The fight against the spread of HIV/AIDS has received an additional boost, as the AIDS/STD Programme implemented by the Ministry of Health and the Environment, has received $46.5 million.
This is set out in the 2008/2009 Estimates of Expenditure, now before the House of Representatives.
The allocation will be used to continue the control of HIV/STD infections as well as reducing the transmission of the disease in Jamaica, while at the same time improving the health status of Jamaicans.
A joint venture between the Ministry and the United States Agency for International Development (USAID), the original duration of the programme was from September 2001 to April 2004; however it has been extended to 2009.
Targets outlined for the period 2008/09 include the continued decentralization of the National Programme to the Regional Authority as well as funding for approximately 50 regional peer educators.
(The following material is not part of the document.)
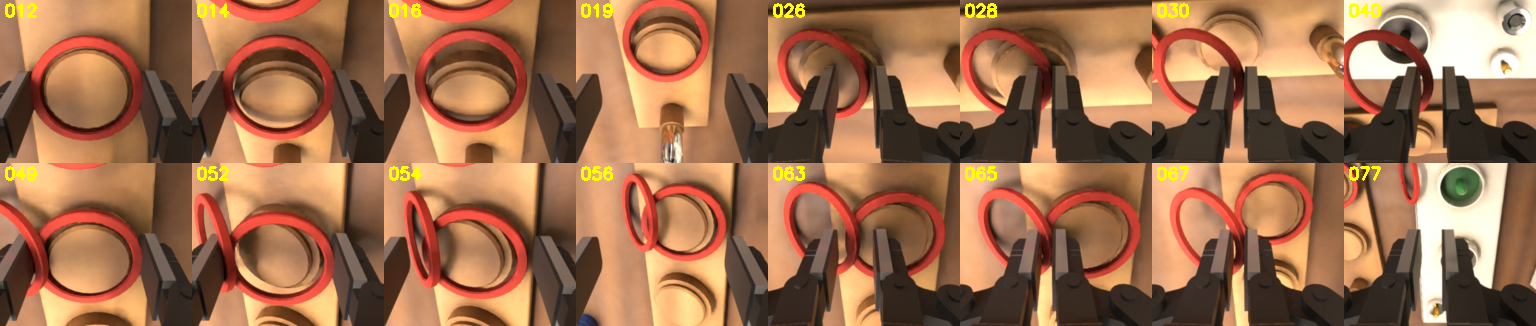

This is in addition to the further strengthening of services available in Sexually Transmitted Infection (STI) clinics; the maintenance of HIV testing among sentinel groups in all parishes and the offering of counselling; the improvement of laboratory efficiency; and increased training for counsellors in collaboration with the University of the West Indies.
On the agenda for the year also is the continued reduction of prenatal HIV/STI transmission and congenital syphilis and, the improvement in contact investigator services. There are also plans to establish sustainable quality assurance and standard for HIV care.
Under the programme so far, there have been a number of achievements such as, studies on sexual behaviour of high-risk groups and special surveys in HIV/STD; the development of AIDS/HIV procedure guidelines and protocol for rapid HIV testing and the conducting of Behaviour Change Community training for Guidance Counsellors and peer educators.
A draft protocol for vaginal discharge study has also been completed, while a draft manual on anti retro-viral therapy, tuberculosis (TB) and home based care prepared.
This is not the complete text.